Arrow-right Camera
The Spokesman-Review Newspaper
Spokane, Washington  Est. May 19, 1883

Muslims need to oppose radicals

Kathleen Parker Orlando Sentinel

As Brits stiffen their upper lips and politicians hustle to reiterate that Islam is not the problem, cognitive dissonance grips the planet. If Islam is not the problem, what is? And are we not inviting self-defeat by refusing to recognize that Islam is at least part of the problem?

Now that xenophobes are licking their chops, let me offer the requisite disclaimer. Most Muslims despise the barbaric tactics of radicals who have hijacked their religion to justify killing innocent civilians. The majority of Muslims don’t deserve contempt from non-Muslims any more than infidels deserve “justice” administered by maniacs.

To their credit, Muslim organizations are swift to condemn each new terrorist attack.

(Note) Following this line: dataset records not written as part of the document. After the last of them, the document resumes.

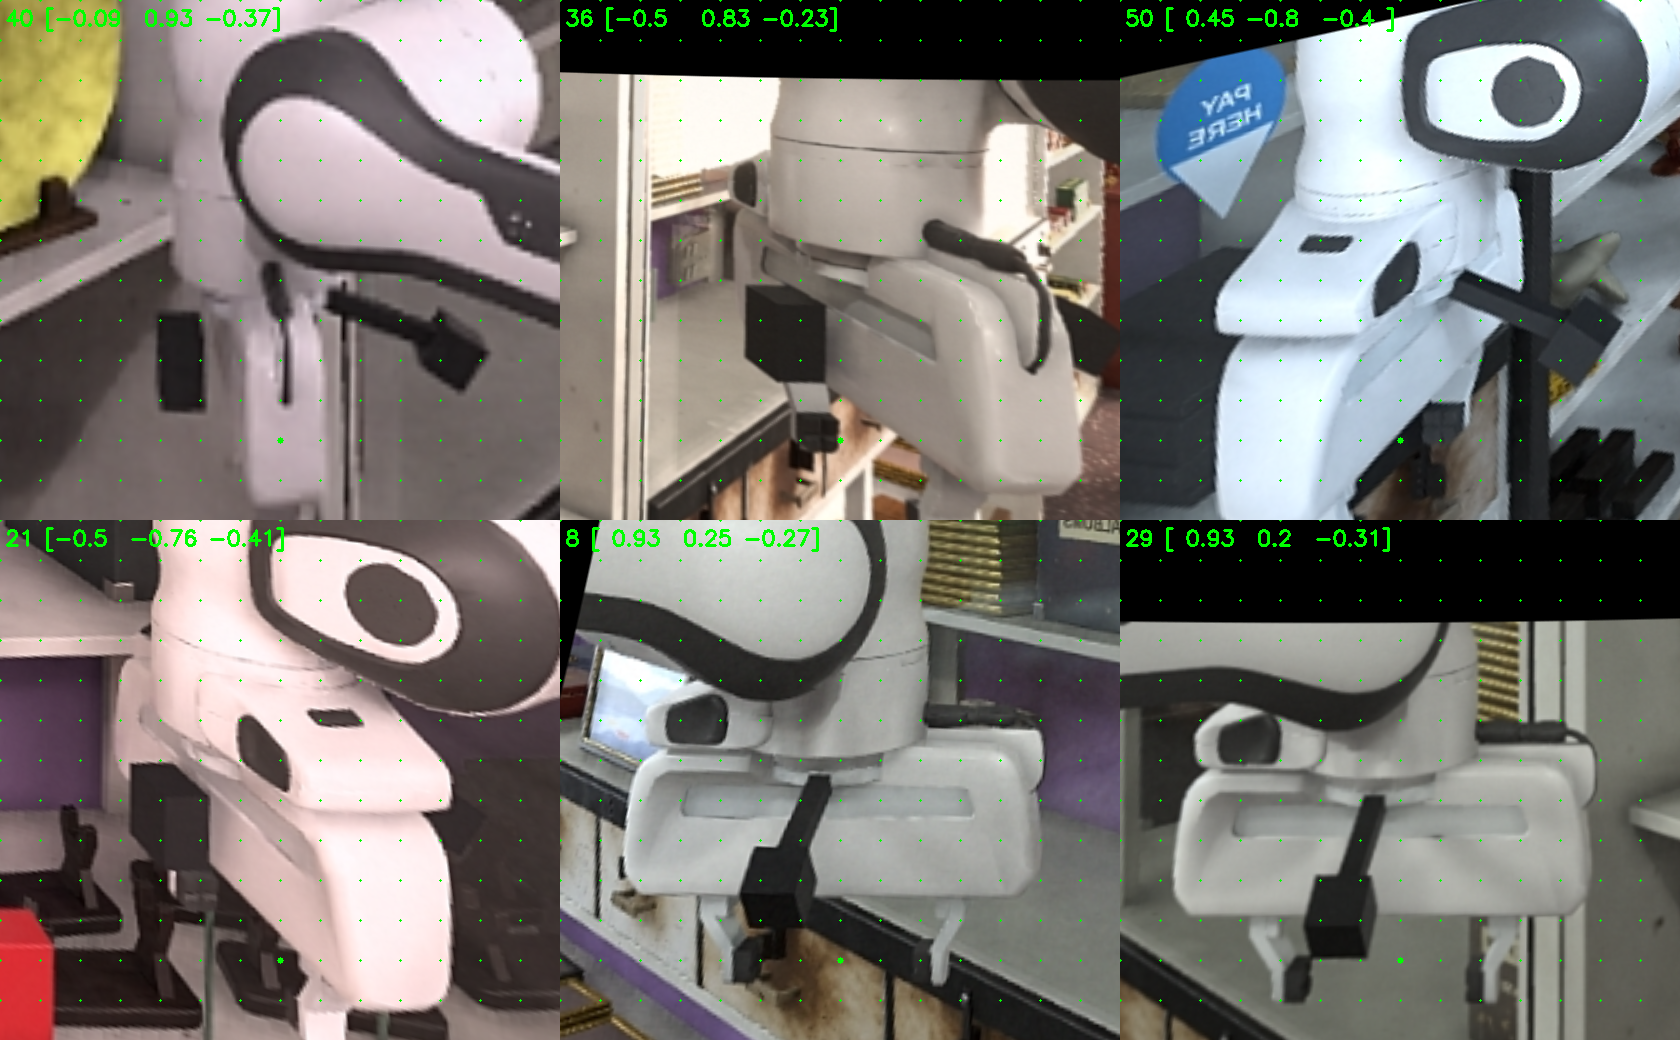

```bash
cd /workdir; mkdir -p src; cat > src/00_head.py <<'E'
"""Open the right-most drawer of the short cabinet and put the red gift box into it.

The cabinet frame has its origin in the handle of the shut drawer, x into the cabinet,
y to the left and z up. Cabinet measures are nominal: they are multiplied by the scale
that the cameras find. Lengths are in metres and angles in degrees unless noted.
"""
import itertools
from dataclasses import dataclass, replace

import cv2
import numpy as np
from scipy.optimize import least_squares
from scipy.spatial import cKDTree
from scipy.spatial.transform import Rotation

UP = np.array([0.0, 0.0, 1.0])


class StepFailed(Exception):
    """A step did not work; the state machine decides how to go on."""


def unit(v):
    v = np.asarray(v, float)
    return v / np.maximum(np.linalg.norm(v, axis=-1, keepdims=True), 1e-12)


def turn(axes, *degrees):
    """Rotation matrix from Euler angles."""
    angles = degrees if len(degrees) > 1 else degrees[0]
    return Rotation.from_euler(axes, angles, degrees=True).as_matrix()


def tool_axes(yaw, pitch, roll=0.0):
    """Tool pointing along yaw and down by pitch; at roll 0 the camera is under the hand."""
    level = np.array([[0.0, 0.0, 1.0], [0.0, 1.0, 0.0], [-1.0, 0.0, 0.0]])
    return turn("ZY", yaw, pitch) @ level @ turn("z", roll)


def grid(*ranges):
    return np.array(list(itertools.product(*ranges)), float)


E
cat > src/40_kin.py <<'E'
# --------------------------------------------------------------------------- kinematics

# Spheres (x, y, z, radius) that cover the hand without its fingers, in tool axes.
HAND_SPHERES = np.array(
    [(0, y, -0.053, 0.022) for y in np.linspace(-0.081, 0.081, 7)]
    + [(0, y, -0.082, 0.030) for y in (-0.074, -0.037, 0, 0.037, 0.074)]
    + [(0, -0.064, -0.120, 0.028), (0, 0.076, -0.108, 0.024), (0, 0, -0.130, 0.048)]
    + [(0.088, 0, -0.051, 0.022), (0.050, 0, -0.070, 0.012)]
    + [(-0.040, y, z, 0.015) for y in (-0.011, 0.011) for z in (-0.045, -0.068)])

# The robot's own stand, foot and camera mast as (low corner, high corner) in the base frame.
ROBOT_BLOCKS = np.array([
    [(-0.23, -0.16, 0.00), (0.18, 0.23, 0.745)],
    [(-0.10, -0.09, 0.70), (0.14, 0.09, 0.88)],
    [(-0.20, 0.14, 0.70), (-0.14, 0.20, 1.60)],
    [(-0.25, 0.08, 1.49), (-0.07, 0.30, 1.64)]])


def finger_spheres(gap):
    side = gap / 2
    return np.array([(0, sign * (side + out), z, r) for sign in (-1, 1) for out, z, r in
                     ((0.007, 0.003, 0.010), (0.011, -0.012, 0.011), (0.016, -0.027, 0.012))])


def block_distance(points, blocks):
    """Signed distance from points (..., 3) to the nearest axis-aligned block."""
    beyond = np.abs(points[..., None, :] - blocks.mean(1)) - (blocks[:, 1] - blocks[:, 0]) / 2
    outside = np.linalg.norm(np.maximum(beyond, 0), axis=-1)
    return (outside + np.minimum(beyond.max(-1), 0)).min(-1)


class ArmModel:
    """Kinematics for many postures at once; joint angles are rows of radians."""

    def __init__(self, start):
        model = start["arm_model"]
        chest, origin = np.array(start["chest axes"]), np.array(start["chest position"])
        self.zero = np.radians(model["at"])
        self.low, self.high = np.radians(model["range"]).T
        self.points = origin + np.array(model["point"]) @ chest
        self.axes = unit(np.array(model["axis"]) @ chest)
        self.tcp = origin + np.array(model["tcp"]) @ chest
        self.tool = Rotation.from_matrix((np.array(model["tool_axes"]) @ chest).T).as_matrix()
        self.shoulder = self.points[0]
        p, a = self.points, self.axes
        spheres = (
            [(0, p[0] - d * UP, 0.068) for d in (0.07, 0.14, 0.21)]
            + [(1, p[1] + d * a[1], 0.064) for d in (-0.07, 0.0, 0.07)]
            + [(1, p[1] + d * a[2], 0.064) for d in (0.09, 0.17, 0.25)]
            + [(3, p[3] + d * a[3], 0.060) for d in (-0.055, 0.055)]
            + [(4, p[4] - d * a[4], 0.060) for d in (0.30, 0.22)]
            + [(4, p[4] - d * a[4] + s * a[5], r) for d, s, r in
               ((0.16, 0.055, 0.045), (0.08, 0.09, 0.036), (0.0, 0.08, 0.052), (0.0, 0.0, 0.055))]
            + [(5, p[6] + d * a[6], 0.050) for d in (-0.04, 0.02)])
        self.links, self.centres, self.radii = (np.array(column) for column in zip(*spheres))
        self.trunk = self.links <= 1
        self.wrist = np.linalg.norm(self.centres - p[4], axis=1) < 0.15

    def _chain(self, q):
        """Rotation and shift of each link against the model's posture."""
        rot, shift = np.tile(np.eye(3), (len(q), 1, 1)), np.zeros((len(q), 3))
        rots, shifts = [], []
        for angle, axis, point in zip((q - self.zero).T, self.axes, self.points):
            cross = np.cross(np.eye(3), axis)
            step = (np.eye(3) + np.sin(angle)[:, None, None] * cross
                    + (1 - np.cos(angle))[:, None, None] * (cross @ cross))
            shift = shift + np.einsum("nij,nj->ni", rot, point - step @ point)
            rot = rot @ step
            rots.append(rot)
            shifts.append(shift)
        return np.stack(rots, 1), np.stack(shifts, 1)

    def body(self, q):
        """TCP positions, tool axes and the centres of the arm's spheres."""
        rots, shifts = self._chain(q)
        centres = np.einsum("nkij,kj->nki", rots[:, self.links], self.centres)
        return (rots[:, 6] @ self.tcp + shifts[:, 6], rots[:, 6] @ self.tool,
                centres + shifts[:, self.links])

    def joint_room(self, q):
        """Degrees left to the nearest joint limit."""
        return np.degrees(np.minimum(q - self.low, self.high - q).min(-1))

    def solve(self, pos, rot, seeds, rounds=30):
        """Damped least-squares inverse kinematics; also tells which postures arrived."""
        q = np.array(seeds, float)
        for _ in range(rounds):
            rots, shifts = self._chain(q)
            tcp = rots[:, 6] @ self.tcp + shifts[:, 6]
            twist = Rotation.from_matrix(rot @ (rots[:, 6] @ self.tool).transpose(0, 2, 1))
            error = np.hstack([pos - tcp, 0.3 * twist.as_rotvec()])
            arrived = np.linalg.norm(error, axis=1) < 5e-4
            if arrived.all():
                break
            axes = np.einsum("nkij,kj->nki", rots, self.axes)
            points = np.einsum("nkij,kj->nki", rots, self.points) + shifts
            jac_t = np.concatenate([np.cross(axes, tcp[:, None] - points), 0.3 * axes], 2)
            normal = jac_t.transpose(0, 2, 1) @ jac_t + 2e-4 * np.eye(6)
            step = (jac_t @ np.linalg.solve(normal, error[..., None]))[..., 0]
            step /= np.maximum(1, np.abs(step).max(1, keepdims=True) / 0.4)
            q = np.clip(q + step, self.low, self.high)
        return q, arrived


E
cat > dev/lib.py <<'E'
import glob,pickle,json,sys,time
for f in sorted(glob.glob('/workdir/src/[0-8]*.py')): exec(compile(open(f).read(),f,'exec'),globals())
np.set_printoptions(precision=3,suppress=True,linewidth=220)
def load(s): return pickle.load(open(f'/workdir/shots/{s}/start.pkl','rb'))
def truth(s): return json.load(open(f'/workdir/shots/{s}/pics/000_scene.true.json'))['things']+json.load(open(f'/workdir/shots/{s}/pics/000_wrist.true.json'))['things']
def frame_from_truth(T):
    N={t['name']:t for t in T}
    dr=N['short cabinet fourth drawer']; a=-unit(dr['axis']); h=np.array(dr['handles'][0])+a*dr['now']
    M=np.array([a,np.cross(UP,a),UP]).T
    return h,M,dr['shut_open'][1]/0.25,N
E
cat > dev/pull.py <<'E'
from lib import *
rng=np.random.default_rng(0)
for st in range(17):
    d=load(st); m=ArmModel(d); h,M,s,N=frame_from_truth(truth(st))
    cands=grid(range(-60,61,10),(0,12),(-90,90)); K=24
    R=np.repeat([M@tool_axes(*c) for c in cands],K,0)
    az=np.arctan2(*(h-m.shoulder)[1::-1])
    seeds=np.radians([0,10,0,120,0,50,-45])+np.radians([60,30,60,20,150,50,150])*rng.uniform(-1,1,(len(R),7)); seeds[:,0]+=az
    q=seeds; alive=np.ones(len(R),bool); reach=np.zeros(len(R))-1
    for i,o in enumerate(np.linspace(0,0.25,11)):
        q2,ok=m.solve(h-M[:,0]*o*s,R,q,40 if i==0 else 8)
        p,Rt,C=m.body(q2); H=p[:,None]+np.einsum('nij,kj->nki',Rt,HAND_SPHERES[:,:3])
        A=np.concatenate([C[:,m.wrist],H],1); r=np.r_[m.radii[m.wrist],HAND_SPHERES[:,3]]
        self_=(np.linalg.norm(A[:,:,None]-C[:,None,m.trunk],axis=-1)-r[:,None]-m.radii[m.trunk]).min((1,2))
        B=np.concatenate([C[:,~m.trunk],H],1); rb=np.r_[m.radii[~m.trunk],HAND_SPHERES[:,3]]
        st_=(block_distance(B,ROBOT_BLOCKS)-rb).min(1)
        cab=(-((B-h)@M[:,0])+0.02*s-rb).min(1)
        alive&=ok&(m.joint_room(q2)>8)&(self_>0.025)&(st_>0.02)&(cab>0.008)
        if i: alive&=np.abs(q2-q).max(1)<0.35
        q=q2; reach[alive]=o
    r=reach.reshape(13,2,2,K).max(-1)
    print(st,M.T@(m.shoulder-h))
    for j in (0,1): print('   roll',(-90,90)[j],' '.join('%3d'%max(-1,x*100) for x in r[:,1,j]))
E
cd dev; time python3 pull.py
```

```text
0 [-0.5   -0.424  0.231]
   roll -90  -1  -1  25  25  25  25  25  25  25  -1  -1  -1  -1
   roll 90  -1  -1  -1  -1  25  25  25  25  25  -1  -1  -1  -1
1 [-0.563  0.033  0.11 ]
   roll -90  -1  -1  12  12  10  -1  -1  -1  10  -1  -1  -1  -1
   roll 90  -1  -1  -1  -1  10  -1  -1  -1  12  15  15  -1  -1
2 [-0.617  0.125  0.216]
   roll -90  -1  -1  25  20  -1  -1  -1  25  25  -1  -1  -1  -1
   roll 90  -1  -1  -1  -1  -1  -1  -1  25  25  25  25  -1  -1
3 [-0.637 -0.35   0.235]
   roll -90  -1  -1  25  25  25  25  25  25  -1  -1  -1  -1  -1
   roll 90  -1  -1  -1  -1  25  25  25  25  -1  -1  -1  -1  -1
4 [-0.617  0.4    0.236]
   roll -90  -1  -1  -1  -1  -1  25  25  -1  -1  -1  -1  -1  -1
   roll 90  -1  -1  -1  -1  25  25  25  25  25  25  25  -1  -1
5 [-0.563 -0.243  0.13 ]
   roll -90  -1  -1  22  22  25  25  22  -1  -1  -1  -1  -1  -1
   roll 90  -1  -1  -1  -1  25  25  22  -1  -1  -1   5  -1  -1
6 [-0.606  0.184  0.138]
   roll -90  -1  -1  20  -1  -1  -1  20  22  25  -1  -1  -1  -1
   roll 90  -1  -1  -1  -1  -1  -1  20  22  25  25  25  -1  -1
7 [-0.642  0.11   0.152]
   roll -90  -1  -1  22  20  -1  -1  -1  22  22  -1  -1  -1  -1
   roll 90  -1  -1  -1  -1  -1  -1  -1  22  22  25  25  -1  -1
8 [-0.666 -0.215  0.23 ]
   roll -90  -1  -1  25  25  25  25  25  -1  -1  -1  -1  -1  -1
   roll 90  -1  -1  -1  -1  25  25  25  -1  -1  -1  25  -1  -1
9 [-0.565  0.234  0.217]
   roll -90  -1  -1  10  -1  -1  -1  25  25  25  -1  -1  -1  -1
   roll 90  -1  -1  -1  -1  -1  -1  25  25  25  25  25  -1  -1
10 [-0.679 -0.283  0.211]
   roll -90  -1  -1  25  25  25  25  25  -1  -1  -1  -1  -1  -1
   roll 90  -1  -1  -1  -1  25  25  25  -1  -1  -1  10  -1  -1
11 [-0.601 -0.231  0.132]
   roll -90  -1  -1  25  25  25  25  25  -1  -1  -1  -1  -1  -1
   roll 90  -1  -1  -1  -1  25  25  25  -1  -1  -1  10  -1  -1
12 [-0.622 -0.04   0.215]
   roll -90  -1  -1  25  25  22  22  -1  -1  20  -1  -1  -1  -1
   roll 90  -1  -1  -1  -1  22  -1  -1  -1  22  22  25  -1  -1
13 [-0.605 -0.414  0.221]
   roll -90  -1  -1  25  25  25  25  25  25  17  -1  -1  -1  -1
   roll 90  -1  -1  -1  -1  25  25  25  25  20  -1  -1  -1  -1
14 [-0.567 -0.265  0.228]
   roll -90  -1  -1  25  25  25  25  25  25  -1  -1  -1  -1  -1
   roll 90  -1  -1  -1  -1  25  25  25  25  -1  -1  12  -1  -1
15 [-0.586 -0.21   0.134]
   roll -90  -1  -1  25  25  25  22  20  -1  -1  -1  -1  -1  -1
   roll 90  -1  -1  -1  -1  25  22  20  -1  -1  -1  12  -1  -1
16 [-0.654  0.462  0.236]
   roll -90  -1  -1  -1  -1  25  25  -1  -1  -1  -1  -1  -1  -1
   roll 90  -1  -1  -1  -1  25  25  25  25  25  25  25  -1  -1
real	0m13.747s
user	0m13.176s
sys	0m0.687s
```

They also are quick to point out that fanatics are a tiny minority and account for only about 1 percent of Muslims worldwide.

These are comforting thoughts unless you happen to be riding the bus with a constituent of that 1 percent. Or unless you’re mathematically inclined, in which case you easily see that 1 percent of the world’s estimated 1.2 billion Muslims is 12 million Muslim fanatics who consider the U.S. and other Westerners operatives of Satan. That’s roughly the population of Michigan.

If everyone in Michigan adhered to radical Islam, we’d likely conclude that we have more than a small problem, and we also might observe that Islam is closely associated with that problem.

For our second disclaimer, we note that Islam doesn’t have a corner on fanaticism. Sometime next year, South Carolinians can look forward to an influx of “conservative Christians” who intend to migrate and saturate the state with voters whose aim is to replace the U.S. Constitution with the Ten Commandments. Or urge secession.

Leader Cory Burnell (christianexodus.org) has conceded that “People are going to call us crazy,” and he’s right. But so far, he’s only urging that followers adhere to the Ten Commandments, which among other things forbids killing other people. When he starts urging teens to strap on bombs and blow up children, we’ll get back to you.

Meanwhile, he’s unlikely to have much effect as Americans – even South Carolinians who, admittedly, have a higher-than-average threshold for eccentricity – don’t hesitate to call a wacko a wacko.

“Sit down and shut up” rolls off the tongue in our self-correcting culture, especially when the targets are white Christians. We seem to have more difficulty speaking up when other religious or ethnic groups are involved. Our diversity training, our cultural predisposition for tolerance, our heritage of immigration and America’s characteristic good nature makes criticism of minorities and minority beliefs unpalatable. Which is why moderate Muslims must be unrelenting in eliminating – not just condemning – Islam’s bad actors.

When a Muslim cleric urges jihad against infidels, it falls to fellow Muslims to clean out the mosque, to rid Allah’s kingdom of radicals. Otherwise, it becomes increasingly difficult for non-Muslims to wrap their minds around “Islam isn’t the problem.”

It’s not enough to assert that 12 million hate-filled zealots who advocate murdering Americans and Europeans are a minority and then, feeling virtuous, return to the business of registering Muslim voters and issuing press releases about insults to Islam.

Fifty years ago when American “radicals” burned crosses and lynched blacks in organized, choreographed acts of terror, the Ku Klux Klan was only a tiny minority of white Christians. The vast majority of whites, like the vast majority of Muslims, would never do such a thing. And yet for too long, decent whites weren’t activist enough in purging the evildoers from their midst.

Zero tolerance is what we’re looking for here. After the bombings that killed some 50 in London, the Council on American-Islamic Relations issued a statement that said in part: “These vicious acts of terrorism deserve the strongest possible condemnation by all civilized people.” That’s nice, but we’ve heard these words before. At this point – after 9/11, 3/11 and now 7/7 – they are background noise, providing no comfort and little assurance other than that cliches are indiscriminate.

We also know that in Muslim nations around the world – as well as in mosques elsewhere – the susurration of prayer is often silenced by the sound of celebration when a terrorist takes out another busload of “infidels.”

Until the hatred that breeds that kind of cultic dementia is eliminated by the moderate Muslims who insist on the West’s understanding, Islam has a problem.